Inspection reports of a Georgia peanut processing plant at the center of a massive, nationwide salmonella outbreak indicate that the company operated in unsanitary conditions and knowingly shipped products contaminated with strains of salmonella.
So far, more than 500 people in 43 states have become ill because of the outbreak. In response, the Food and Drug Administration has ordered one of the largest food recalls in history, asking the public to throw out every product made by the Peanut Corporation of America over the past two years. The Lynchburg, Va.-based company knowingly shipped out salmonella-laced products at least a dozen times in 2007 and 2008, authorities say; at least one congressman has asked for a criminal investigation by the Justice Department.
Among the highlights of the reports released yesterday:
- A sink in one of the peanut butter rooms was used interchangeably to clean hands and utensils and to wash out mops.
- The "wash room" was found to be a veritable horror show of problems: a "slimy, black-brown residue," identified as mold, was found on a conveyor and on the walls; a live cockroach and several of his dead compatriots were also discovered.
- The company's cooler room also had mold on the ceiling and walls. Inspectors spotted water stains leading down to where finished product was stored.

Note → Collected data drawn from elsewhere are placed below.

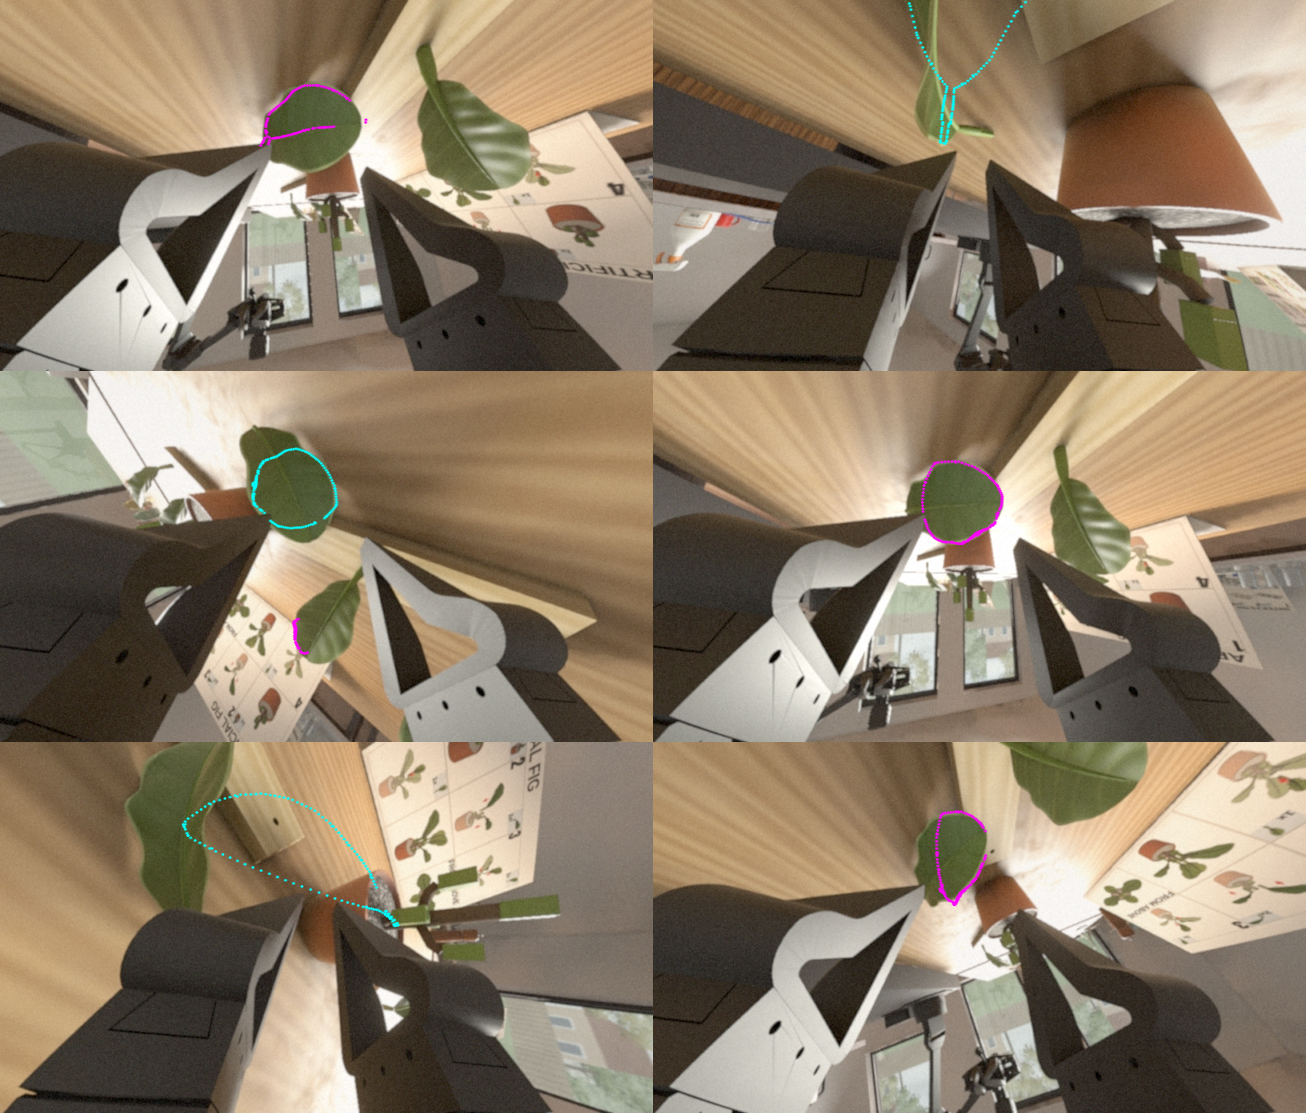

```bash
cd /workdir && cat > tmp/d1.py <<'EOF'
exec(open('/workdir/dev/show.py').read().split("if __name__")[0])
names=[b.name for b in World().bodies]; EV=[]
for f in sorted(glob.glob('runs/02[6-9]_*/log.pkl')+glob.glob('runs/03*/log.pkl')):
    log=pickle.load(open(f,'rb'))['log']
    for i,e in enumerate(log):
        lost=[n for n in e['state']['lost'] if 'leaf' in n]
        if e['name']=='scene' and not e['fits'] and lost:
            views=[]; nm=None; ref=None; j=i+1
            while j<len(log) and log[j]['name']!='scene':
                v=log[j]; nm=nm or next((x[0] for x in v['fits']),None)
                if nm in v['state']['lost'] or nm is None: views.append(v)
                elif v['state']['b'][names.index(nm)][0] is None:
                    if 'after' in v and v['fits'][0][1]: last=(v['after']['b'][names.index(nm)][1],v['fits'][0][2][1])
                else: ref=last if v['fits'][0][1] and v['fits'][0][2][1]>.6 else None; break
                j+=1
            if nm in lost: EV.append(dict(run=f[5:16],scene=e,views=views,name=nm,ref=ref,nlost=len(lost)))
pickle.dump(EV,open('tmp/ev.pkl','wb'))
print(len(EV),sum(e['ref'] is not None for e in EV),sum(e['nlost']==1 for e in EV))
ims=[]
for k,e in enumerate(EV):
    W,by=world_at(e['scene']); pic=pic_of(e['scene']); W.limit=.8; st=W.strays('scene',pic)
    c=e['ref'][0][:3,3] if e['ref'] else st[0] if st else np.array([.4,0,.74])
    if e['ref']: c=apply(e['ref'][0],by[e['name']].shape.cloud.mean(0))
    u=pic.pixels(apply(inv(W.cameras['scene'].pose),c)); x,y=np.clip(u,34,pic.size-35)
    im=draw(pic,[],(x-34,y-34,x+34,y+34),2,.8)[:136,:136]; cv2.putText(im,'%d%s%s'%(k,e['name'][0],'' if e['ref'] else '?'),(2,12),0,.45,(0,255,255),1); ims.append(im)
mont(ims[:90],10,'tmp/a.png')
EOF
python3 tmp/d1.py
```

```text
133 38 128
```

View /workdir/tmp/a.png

- An ingredient staging area was found "dirty with a heavy build-up of different powdery ingredients on all exposed surfaces.''
- The lack of a ventilation system at the facility allowed for contamination to occur and officials did not check the effectiveness of temperature, volume and belt speed during the peanut roasting process.
- Bacteria-laden raw peanuts were stored next to roasted peanuts, increasing the risk of contamination, and peanut products were stored next to salmonella-contaminated floors and cracks.